The BiasAway software tool is introduced to generate nucleotide composition-matched DNA sequences. It is available as open source code from bitbucket.

The tool provides users with four approaches to generate synthetic or genomic background sequences matching mono- or k-mer composition of user-provided foreground sequences:

  1. synthetic k-mer shuffled sequences
  2. synthetic k-mer shuffled sequences in a sliding window
  3. genomic mononucleotide distribution matched sequences
  4. genomic mononucleotide distribution within a sliding window matched sequences

The 1st approach shuffles each user-provided sequences independently by preserving the k-mer composition of the input sequences.

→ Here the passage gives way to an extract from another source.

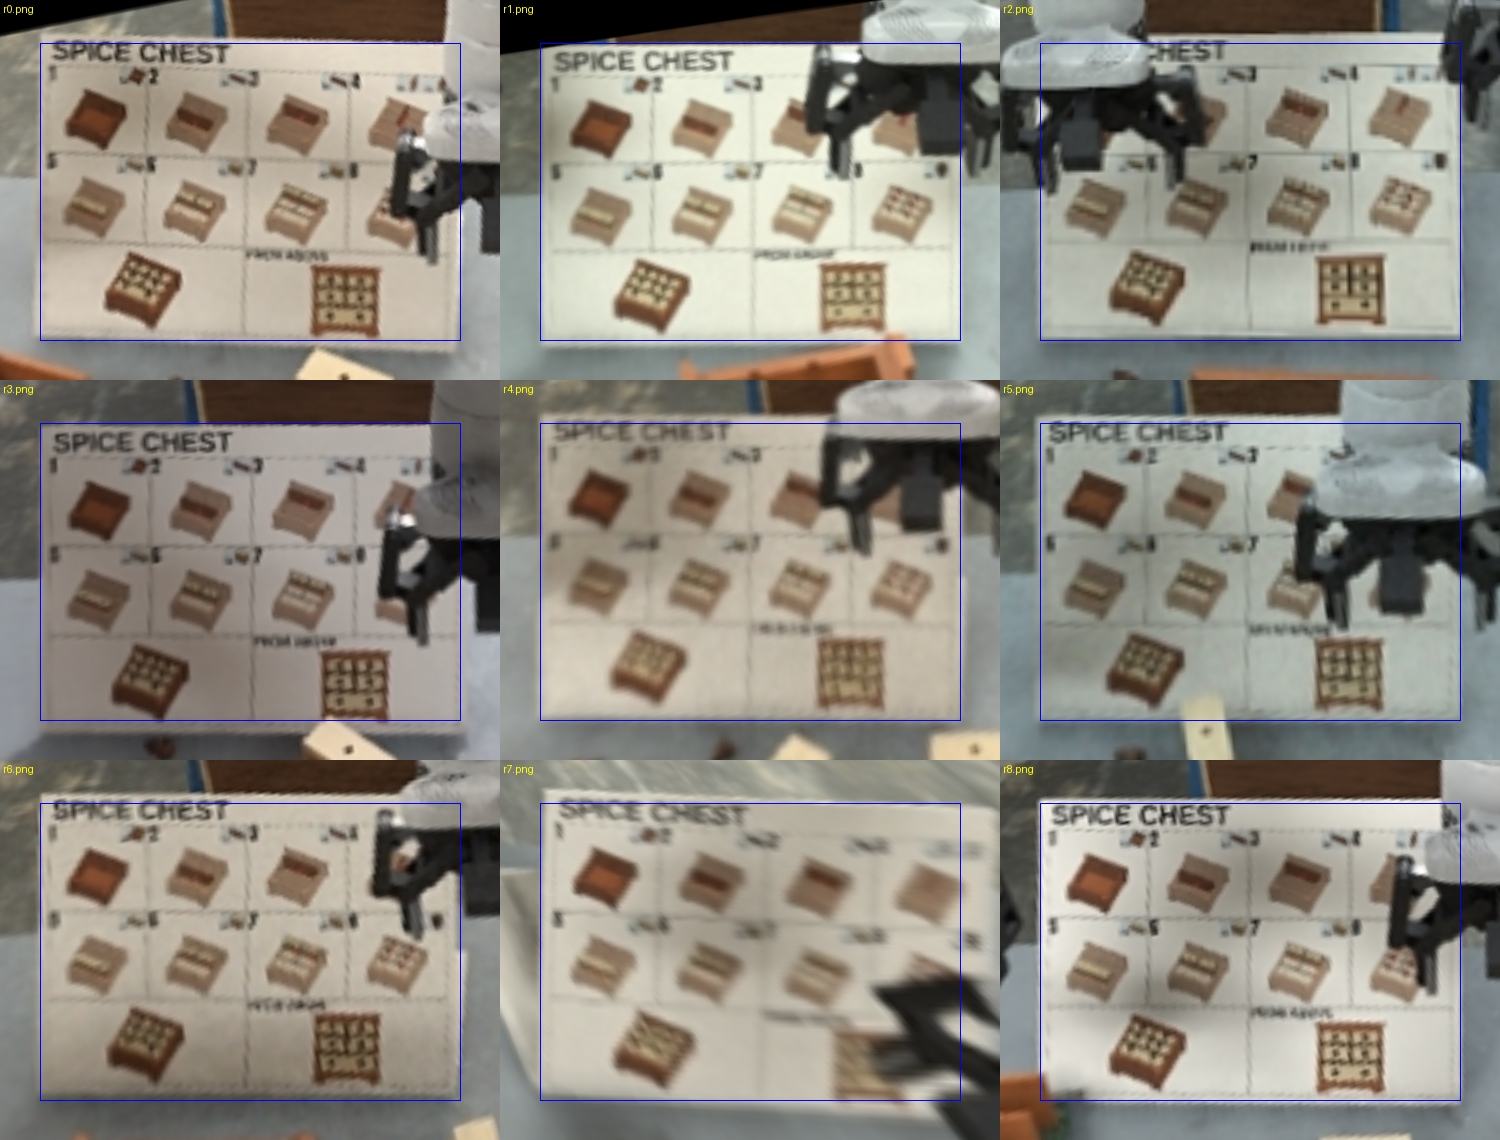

The 2nd approach applies the same method as the 1st approach but within a sliding window along the user-provided sequences. For the 3rd and 4th approaches, the background sequences are selected from a pool of provided genomic sequences to match the distribution of mononucleotide for each target sequence. The 4th approach considers the mean and standard deviation of %GC computed within the sliding window along the user-provided sequences to match as closely as possible the distribution for each user-provided sequence.

The approaches based on a sliding window were considered because due to evolutionary changes such as insertion of repetitive sequences, local rearrangements, or biochemical missteps, the target sequences may have sub-regions of distinct nucleotide composition.